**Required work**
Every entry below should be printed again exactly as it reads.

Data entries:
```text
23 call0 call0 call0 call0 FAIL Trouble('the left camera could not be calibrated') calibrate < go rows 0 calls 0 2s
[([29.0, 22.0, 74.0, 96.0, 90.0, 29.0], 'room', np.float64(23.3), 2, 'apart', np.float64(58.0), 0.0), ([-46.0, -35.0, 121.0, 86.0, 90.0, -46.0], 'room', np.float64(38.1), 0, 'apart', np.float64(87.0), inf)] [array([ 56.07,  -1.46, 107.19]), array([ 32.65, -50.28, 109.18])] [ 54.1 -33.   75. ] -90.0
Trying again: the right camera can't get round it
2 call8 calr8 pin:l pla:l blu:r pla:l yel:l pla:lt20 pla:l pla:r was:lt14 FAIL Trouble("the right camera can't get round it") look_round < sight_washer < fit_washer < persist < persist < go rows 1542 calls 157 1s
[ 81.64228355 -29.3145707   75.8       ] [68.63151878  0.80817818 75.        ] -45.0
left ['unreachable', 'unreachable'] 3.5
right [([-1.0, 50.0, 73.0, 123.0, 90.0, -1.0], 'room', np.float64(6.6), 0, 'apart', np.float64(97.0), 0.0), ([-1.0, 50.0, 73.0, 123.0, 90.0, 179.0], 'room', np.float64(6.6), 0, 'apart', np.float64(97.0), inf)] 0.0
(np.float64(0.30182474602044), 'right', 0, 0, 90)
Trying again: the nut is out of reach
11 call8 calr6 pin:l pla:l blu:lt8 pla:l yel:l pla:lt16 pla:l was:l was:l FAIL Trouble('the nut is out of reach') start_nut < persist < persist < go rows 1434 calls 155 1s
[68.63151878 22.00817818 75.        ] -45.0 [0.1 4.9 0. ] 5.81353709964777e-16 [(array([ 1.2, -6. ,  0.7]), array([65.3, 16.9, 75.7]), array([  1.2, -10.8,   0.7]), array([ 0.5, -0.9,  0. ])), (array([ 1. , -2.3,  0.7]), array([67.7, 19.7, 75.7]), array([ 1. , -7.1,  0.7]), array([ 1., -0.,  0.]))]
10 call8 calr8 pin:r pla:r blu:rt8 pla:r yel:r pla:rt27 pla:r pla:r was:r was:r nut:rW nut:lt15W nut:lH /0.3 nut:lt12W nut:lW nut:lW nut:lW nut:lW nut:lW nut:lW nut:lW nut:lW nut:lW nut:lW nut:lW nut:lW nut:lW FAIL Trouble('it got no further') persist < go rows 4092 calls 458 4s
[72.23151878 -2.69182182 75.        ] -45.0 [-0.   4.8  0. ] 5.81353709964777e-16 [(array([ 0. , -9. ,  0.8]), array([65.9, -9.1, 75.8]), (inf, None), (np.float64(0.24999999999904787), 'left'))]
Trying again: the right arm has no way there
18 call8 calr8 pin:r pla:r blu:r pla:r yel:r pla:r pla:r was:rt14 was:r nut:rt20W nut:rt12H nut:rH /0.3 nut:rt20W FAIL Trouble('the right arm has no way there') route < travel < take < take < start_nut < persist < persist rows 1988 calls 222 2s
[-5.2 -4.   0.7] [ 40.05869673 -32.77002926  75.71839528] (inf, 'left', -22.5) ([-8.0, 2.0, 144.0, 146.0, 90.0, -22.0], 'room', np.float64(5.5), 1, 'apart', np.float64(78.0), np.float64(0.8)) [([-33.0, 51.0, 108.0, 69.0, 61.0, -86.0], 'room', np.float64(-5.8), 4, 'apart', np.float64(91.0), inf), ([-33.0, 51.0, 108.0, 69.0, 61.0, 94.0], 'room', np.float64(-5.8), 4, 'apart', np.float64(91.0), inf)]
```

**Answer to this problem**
```text
23 call0 call0 call0 call0 FAIL Trouble('the left camera could not be calibrated') calibrate < go rows 0 calls 0 2s
[([29.0, 22.0, 74.0, 96.0, 90.0, 29.0], 'room', np.float64(23.3), 2, 'apart', np.float64(58.0), 0.0), ([-46.0, -35.0, 121.0, 86.0, 90.0, -46.0], 'room', np.float64(38.1), 0, 'apart', np.float64(87.0), inf)] [array([ 56.07,  -1.46, 107.19]), array([ 32.65, -50.28, 109.18])] [ 54.1 -33.   75. ] -90.0
Trying again: the right camera can't get round it
2 call8 calr8 pin:l pla:l blu:r pla:l yel:l pla:lt20 pla:l pla:r was:lt14 FAIL Trouble("the right camera can't get round it") look_round < sight_washer < fit_washer < persist < persist < go rows 1542 calls 157 1s
[ 81.64228355 -29.3145707   75.8       ] [68.63151878  0.80817818 75.        ] -45.0
left ['unreachable', 'unreachable'] 3.5
right [([-1.0, 50.0, 73.0, 123.0, 90.0, -1.0], 'room', np.float64(6.6), 0, 'apart', np.float64(97.0), 0.0), ([-1.0, 50.0, 73.0, 123.0, 90.0, 179.0], 'room', np.float64(6.6), 0, 'apart', np.float64(97.0), inf)] 0.0
(np.float64(0.30182474602044), 'right', 0, 0, 90)
Trying again: the nut is out of reach
11 call8 calr6 pin:l pla:l blu:lt8 pla:l yel:l pla:lt16 pla:l was:l was:l FAIL Trouble('the nut is out of reach') start_nut < persist < persist < go rows 1434 calls 155 1s
[68.63151878 22.00817818 75.        ] -45.0 [0.1 4.9 0. ] 5.81353709964777e-16 [(array([ 1.2, -6. ,  0.7]), array([65.3, 16.9, 75.7]), array([  1.2, -10.8,   0.7]), array([ 0.5, -0.9,  0. ])), (array([ 1. , -2.3,  0.7]), array([67.7, 19.7, 75.7]), array([ 1. , -7.1,  0.7]), array([ 1., -0.,  0.]))]
10 call8 calr8 pin:r pla:r blu:rt8 pla:r yel:r pla:rt27 pla:r pla:r was:r was:r nut:rW nut:lt15W nut:lH /0.3 nut:lt12W nut:lW nut:lW nut:lW nut:lW nut:lW nut:lW nut:lW nut:lW nut:lW nut:lW nut:lW nut:lW nut:lW FAIL Trouble('it got no further') persist < go rows 4092 calls 458 4s
[72.23151878 -2.69182182 75.        ] -45.0 [-0.   4.8  0. ] 5.81353709964777e-16 [(array([ 0. , -9. ,  0.8]), array([65.9, -9.1, 75.8]), (inf, None), (np.float64(0.24999999999904787), 'left'))]
Trying again: the right arm has no way there
18 call8 calr8 pin:r pla:r blu:r pla:r yel:r pla:r pla:r was:rt14 was:r nut:rt20W nut:rt12H nut:rH /0.3 nut:rt20W FAIL Trouble('the right arm has no way there') route < travel < take < take < start_nut < persist < persist rows 1988 calls 222 2s
[-5.2 -4.   0.7] [ 40.05869673 -32.77002926  75.71839528] (inf, 'left', -22.5) ([-8.0, 2.0, 144.0, 146.0, 90.0, -22.0], 'room', np.float64(5.5), 1, 'apart', np.float64(78.0), np.float64(0.8)) [([-33.0, 51.0, 108.0, 69.0, 61.0, -86.0], 'room', np.float64(-5.8), 4, 'apart', np.float64(91.0), inf), ([-33.0, 51.0, 108.0, 69.0, 61.0, 94.0], 'room', np.float64(-5.8), 4, 'apart', np.float64(91.0), inf)]
```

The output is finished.